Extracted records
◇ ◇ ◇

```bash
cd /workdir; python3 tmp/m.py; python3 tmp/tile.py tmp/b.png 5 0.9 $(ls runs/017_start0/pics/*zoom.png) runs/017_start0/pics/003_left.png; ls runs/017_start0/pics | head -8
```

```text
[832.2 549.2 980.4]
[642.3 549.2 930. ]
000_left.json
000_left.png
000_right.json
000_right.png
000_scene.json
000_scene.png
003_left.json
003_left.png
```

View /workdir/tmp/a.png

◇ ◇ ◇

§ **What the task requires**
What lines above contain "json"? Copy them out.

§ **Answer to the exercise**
000_left.json
000_right.json
000_scene.json
003_left.json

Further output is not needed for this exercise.